[CL] Testing Bell's Inequality with Cosmic Photons: Closing the Settings-Independence Loophole

http://arxiv.org/abs/1310.3288


We propose a practical scheme to use photons from causally disconnected cosmic sources to set the detectors in an experimental test of Bell’s inequality. In current experiments, detector settings are determined by local quantum random number generators. In such experiments, only a small amount of correlation between detector settings and some local hidden variables, established less than a millisecond before each experimental run, would suffice to mimic the predictions of quantum mechanics. By setting the detectors using cosmic sources instead, observed violations of Bell’s inequality in our proposed “Cosmic Bell” experiment would require any such coordination to have been in place for billions of years rather than milliseconds — an improvement of 20 orders of magnitude.

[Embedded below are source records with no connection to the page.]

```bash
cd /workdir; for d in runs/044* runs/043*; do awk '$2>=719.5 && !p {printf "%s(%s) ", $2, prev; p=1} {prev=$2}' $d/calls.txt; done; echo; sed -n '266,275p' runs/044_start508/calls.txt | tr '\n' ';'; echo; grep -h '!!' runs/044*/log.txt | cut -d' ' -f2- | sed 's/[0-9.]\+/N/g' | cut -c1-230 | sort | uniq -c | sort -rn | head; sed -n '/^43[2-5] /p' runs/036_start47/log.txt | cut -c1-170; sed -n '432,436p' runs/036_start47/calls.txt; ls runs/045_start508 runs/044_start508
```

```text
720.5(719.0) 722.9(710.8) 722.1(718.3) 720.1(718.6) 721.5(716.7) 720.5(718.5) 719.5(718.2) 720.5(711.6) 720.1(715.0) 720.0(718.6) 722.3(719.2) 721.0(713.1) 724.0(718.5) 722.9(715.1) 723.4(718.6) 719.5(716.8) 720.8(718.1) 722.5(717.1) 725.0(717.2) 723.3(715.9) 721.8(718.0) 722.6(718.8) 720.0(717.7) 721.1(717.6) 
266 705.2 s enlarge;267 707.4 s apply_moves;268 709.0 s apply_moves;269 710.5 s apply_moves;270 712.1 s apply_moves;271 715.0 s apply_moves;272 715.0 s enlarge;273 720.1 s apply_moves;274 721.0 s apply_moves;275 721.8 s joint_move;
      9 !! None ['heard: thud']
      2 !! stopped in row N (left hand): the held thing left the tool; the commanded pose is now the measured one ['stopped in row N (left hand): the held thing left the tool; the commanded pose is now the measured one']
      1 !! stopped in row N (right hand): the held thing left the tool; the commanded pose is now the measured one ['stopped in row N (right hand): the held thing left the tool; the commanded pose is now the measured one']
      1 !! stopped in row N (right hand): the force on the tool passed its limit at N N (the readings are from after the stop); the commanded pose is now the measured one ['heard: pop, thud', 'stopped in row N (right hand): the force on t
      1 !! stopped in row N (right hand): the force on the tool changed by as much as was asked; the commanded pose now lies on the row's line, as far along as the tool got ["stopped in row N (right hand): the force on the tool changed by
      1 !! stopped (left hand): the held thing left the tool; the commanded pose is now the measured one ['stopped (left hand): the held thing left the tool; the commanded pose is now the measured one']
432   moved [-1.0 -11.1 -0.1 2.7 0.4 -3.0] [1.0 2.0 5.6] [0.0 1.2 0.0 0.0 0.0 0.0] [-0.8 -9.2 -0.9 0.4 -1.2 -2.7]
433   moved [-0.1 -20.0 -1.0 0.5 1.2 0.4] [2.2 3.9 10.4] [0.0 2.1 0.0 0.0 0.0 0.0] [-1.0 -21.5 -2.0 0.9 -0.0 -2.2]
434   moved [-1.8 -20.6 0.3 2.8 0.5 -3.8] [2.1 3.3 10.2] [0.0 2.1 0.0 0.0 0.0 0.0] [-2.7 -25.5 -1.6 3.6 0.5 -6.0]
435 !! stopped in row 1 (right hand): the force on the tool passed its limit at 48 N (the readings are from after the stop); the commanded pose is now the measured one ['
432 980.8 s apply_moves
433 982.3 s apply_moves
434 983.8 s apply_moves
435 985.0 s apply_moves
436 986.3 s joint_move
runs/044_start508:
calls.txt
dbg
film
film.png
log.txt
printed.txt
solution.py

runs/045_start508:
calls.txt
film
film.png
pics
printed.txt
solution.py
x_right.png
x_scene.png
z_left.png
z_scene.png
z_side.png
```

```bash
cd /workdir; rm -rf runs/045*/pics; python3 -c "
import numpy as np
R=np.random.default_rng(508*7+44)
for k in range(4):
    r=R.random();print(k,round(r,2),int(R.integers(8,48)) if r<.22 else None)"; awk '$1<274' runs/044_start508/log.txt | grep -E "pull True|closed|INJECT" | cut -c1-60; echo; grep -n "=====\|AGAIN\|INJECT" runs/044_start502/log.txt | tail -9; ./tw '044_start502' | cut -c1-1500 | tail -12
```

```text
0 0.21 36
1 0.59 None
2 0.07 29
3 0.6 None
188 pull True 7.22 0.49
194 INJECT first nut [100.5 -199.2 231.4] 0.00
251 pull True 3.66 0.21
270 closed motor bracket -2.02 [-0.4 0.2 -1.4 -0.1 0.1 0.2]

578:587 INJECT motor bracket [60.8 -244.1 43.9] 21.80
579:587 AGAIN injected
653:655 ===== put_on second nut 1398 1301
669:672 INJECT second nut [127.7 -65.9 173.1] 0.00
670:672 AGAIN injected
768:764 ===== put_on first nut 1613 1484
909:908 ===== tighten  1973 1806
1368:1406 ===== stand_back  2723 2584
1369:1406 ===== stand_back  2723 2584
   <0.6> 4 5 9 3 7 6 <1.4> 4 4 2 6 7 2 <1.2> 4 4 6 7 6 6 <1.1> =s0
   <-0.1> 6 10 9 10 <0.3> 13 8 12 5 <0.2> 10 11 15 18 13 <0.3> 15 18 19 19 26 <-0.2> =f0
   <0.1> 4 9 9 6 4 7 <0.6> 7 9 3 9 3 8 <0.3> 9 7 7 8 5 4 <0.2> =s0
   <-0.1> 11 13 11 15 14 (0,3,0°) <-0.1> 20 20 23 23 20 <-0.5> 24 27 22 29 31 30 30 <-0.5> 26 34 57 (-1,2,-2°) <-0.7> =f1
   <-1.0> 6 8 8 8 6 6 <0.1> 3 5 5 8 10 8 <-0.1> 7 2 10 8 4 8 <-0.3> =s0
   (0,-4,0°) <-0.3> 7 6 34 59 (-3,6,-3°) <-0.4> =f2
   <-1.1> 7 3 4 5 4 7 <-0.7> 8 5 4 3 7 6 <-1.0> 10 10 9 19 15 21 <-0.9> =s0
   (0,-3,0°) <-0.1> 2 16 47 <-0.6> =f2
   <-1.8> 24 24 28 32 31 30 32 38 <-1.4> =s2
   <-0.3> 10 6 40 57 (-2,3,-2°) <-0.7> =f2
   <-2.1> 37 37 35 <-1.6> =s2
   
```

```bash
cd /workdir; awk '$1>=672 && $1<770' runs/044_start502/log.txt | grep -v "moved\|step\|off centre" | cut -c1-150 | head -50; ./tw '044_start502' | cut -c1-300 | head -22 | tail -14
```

Quasar pairs can be used as real-time triggers to establish detector settings using existing technology. For quasars on opposite sides of the sky with redshifts z > 3.65, there is no event after the hot big bang 13.8 billion years ago (following any period of inflation) that lies in the past light cones of both quasars. Alternatively, detector settings could be set by observing patches of the Cosmic Microwave Background (CMB, z ~ 1089). For CMB patches with angular separations > 2.3 degrees, the events determining the detector settings would have no shared causal past since the hot big bang. In the case of the CMB, noise from the receiver and atmosphere make it difficult to rule out local influences on causal grounds alone, but a specially designed balloon-based system using state-of-the-art detectors is a realistic near-term possibility.